57 years ago, on September 12, 1959, a launch vehicle Vostok-L was launched from the Baikonur launch site. It put into a lunar flight path the Luna-2 space probe which was to become the world’s first space probe to reach the surface of the Earth’s natural satellite.
The lunar landing took place two days later. These first-generation space probes were delivered from the Earth to the Moon without flight path correction, without braking maneuvers in the lunar space. Nevertheless, the mission was a success. Luna-2 and the last stage of the launch vehicle reached the lunar surface to the west of Sea of Serenity, near the craters Aristillus, Archimedes and Autolycus. Delivered to the lunar surface were so-called ‘pennants’ with the image of the State Emblem of the USSR. And new scientific data were sent back to Earth. Thus, it turned out that the Moon has virtually no magnetic field of its own or any radiation belt.

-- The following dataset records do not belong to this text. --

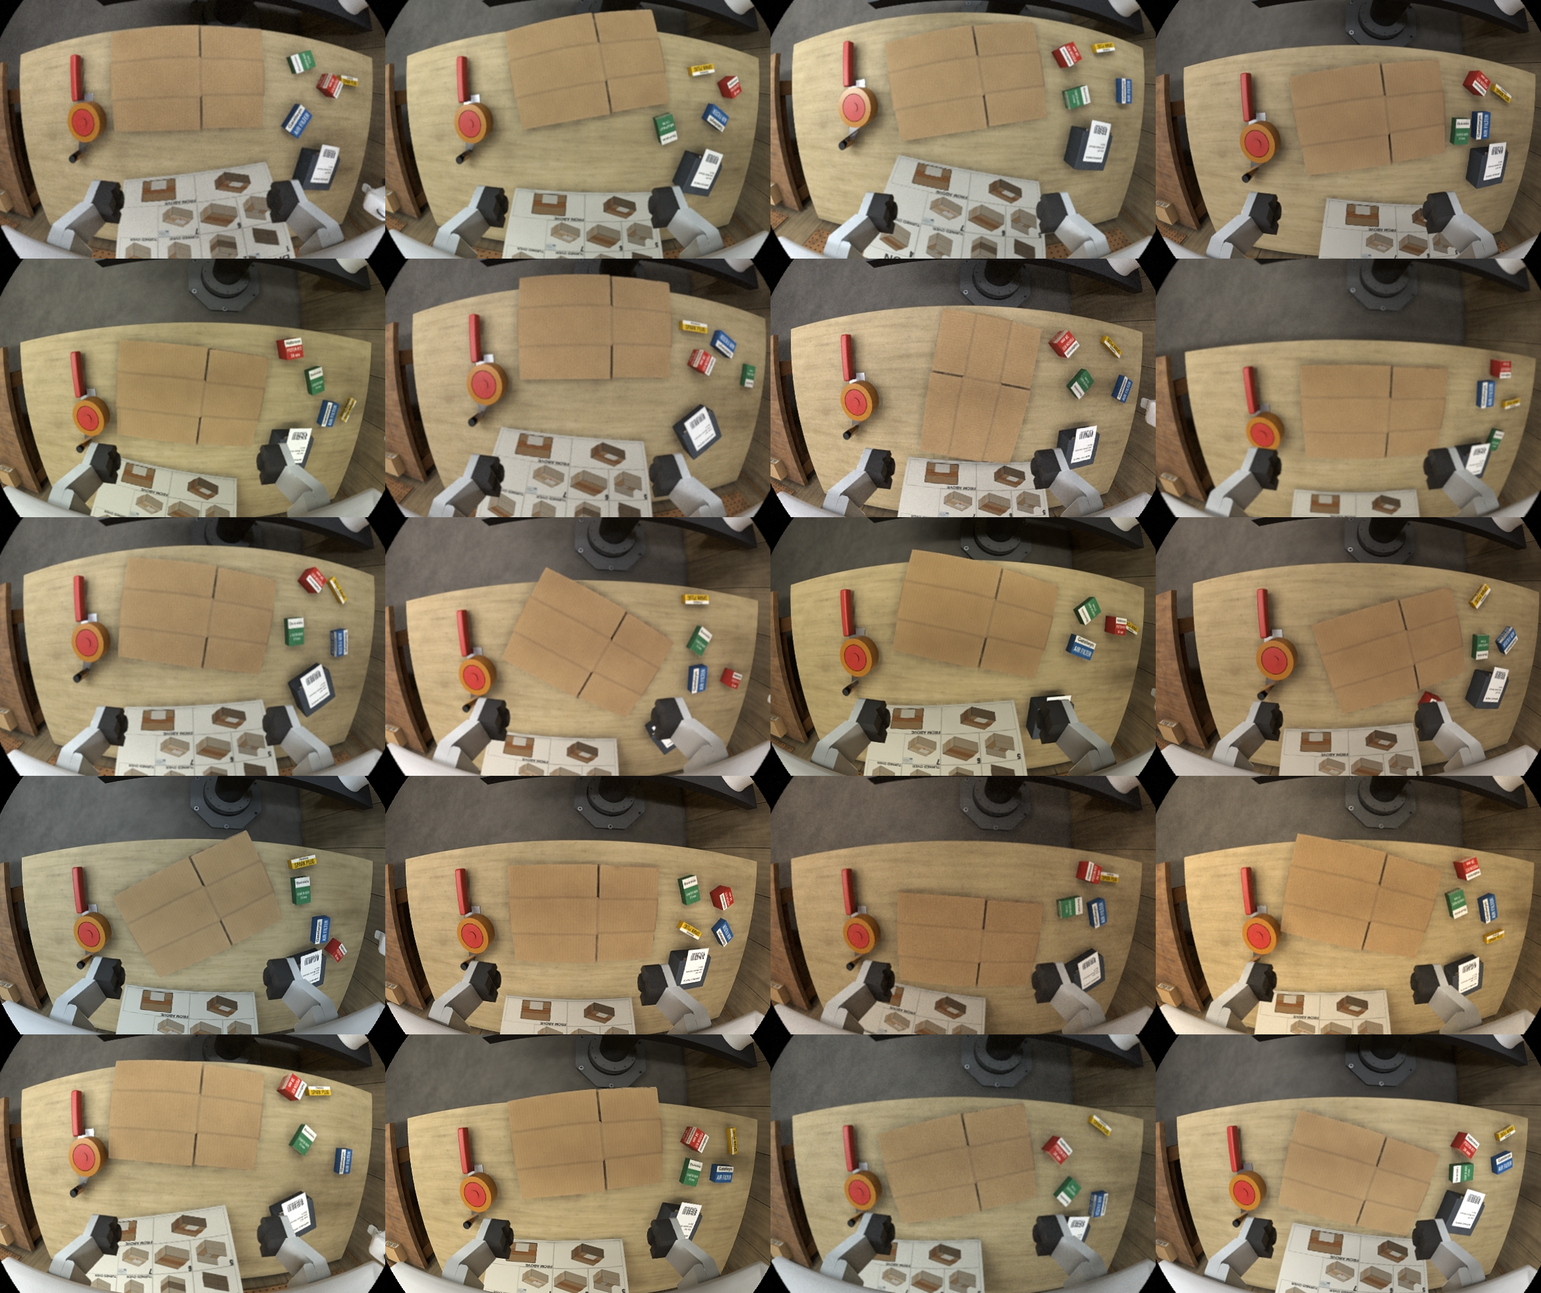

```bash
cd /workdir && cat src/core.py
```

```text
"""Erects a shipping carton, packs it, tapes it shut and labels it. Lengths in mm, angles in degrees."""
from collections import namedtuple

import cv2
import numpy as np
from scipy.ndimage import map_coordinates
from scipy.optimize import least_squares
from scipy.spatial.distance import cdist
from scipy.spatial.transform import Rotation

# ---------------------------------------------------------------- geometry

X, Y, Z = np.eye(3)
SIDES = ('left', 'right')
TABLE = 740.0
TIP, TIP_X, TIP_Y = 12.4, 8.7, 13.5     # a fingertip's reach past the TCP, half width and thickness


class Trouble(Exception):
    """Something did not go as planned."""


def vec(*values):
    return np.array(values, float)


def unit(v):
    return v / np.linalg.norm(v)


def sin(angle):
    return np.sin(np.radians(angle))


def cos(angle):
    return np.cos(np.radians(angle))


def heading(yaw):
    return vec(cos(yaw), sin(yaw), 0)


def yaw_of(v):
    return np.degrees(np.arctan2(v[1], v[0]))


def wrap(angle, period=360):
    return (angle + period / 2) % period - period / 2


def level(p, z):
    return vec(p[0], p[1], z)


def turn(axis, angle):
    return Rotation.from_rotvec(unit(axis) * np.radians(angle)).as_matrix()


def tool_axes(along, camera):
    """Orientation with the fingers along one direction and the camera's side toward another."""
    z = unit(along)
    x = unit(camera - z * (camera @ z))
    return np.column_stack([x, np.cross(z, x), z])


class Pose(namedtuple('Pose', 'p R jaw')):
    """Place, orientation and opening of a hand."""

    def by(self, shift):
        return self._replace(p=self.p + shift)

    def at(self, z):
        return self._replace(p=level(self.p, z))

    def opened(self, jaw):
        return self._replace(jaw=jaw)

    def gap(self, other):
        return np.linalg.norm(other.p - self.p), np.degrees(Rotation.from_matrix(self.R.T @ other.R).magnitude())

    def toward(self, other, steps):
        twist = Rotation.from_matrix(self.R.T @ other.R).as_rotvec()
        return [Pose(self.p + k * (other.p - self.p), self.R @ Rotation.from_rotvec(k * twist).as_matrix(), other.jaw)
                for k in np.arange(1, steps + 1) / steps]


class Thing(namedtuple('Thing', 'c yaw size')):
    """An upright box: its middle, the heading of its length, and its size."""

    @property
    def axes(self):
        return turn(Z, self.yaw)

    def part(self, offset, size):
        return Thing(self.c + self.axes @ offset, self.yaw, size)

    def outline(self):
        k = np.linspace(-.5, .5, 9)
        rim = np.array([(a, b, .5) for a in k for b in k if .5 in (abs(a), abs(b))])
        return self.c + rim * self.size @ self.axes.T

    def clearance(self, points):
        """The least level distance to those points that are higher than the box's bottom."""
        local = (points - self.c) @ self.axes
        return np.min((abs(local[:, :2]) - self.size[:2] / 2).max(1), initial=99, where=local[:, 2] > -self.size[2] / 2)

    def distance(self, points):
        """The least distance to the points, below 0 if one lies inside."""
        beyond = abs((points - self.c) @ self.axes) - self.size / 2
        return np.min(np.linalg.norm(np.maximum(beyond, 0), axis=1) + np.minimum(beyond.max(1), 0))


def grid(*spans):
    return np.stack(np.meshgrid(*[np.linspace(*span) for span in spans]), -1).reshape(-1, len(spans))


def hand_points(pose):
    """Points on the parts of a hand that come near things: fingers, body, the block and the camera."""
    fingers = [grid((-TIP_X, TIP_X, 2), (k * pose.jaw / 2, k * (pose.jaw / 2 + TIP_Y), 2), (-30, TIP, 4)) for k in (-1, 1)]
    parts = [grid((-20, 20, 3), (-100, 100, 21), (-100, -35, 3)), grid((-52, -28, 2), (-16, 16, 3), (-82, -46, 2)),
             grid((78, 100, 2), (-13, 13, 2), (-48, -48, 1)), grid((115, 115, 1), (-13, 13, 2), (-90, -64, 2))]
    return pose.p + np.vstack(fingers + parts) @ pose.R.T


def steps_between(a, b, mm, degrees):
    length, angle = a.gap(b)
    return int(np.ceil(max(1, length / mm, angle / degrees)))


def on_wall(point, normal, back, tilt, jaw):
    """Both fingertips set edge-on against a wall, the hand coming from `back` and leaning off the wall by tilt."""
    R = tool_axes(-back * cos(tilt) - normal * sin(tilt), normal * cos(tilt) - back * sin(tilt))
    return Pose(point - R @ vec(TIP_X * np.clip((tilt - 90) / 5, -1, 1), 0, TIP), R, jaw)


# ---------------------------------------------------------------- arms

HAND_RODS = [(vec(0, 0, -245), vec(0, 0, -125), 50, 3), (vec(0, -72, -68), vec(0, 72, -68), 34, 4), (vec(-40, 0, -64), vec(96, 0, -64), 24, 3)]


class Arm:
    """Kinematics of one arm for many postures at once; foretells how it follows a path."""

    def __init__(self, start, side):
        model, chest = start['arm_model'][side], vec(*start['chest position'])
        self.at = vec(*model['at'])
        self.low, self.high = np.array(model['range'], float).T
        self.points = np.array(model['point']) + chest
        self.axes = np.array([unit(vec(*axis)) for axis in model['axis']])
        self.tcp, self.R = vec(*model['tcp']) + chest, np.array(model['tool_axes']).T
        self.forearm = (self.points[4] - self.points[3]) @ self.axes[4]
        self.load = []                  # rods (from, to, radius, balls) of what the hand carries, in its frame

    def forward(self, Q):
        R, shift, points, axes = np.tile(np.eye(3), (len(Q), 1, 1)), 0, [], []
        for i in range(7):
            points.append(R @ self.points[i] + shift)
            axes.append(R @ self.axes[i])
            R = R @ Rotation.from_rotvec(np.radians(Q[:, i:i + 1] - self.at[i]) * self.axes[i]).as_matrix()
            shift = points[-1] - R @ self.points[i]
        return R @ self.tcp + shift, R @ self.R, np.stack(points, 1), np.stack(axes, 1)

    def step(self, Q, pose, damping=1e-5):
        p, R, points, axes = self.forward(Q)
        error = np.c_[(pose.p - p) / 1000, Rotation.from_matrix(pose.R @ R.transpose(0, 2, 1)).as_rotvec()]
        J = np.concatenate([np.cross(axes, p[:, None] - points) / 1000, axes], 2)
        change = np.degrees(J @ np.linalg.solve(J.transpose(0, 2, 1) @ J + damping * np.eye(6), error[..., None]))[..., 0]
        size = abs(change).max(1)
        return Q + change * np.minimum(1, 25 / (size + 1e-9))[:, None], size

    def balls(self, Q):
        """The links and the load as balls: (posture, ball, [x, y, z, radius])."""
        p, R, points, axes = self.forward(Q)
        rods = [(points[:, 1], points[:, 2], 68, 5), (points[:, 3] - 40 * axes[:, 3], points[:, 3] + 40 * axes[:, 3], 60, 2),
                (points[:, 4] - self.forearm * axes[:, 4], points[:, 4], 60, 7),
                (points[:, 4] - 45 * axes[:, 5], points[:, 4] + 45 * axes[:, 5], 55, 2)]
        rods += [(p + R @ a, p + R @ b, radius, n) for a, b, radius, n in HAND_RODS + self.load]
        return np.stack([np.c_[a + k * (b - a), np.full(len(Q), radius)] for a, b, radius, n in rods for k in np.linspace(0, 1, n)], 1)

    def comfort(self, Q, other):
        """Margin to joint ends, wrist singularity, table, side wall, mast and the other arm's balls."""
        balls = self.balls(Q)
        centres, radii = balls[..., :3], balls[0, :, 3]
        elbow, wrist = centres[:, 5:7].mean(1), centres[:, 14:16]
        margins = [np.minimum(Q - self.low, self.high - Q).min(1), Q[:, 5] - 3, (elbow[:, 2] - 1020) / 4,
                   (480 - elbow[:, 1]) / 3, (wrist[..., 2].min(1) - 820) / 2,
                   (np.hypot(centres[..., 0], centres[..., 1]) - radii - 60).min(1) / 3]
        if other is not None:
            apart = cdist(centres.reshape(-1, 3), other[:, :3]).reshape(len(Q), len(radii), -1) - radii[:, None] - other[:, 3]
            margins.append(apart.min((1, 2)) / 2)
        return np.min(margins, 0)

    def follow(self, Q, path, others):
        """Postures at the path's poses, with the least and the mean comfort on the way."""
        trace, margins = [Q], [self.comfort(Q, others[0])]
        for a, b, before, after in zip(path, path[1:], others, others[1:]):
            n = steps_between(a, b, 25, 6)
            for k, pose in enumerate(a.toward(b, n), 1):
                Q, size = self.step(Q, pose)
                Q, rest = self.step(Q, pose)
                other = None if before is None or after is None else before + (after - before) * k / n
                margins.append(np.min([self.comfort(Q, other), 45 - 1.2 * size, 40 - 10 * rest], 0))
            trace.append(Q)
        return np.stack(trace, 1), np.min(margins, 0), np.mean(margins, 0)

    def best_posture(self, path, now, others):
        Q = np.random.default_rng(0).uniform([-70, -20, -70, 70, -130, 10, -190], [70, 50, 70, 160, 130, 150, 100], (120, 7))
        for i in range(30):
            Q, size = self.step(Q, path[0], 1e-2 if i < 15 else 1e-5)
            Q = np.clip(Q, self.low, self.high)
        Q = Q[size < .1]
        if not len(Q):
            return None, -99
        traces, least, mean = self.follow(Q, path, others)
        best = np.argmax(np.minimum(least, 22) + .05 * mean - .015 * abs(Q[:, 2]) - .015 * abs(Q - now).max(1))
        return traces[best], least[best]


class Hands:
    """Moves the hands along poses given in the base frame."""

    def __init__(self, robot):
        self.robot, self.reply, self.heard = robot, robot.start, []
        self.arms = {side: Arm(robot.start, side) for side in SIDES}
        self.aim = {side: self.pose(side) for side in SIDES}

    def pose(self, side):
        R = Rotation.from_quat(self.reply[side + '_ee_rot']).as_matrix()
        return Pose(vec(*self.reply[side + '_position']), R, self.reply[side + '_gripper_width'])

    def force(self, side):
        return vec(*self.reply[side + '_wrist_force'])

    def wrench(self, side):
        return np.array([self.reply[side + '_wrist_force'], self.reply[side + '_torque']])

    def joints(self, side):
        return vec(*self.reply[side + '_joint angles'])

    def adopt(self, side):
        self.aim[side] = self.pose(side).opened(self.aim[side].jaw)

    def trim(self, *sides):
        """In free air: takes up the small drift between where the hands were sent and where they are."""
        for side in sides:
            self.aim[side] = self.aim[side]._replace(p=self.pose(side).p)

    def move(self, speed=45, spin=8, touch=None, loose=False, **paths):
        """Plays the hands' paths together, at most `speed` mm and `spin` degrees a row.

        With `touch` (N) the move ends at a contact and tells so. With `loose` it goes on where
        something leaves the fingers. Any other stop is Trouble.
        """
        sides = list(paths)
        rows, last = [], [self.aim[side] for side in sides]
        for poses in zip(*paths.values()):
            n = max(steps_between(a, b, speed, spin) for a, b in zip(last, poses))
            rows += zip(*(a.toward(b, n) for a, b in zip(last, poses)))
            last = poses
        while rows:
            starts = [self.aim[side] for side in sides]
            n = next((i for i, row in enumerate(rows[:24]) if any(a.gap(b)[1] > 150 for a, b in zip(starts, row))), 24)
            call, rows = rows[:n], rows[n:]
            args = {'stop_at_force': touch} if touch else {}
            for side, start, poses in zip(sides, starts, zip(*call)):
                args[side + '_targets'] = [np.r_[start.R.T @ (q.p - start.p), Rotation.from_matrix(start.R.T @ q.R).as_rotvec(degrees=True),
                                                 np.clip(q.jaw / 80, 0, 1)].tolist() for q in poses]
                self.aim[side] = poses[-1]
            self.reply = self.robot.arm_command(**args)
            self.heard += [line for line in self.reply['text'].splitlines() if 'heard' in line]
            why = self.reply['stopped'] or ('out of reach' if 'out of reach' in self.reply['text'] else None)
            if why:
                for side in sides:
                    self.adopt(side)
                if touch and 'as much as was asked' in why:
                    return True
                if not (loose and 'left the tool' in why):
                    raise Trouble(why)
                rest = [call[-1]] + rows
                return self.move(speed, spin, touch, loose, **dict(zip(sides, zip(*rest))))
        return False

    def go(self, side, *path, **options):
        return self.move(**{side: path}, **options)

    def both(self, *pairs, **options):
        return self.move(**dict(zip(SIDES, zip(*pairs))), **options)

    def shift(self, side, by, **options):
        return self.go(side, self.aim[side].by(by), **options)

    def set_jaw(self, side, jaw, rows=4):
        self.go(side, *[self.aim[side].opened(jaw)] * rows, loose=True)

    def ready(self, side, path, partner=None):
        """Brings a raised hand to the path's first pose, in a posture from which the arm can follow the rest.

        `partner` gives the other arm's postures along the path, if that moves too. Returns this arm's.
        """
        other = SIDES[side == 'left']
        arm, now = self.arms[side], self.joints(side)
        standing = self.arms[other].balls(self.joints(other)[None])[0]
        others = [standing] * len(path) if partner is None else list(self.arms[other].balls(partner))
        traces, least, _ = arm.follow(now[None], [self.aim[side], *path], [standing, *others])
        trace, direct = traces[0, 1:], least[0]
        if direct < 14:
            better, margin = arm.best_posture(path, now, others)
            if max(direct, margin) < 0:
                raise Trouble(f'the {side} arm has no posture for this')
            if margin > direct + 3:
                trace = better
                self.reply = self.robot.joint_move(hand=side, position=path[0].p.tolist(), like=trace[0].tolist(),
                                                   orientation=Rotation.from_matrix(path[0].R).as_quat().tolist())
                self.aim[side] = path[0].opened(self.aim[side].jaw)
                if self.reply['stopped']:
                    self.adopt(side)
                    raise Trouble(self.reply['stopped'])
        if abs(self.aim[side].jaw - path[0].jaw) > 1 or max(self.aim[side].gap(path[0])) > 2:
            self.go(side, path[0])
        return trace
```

On the next day Special Design Bureau 1 (now RSC Energia), which took part in the development of the space probe Luna-2, received congratulation from the USSR government addressed to “scientists, designers, engineers, technicians, workers and the entire team”. The message reads: “The launch of the second Soviet space rocket, which on September 14 reached the surface of the Moon, ushers in a new era in the mankind’s conquest of space; for the first time in history a flight from Earth to another heavenly body was achieved”.
Subsequently, a mockup of Luna-2 and a rocket stage were displayed at technical exhibitions in Europe. The then Soviet leader Nikita Khrushchev presented the US president Dwight Eisenhower with a replica of the spherical “pennant”, which was delivered to the Moon. It is now kept at the Kansas Cosmosphere museum.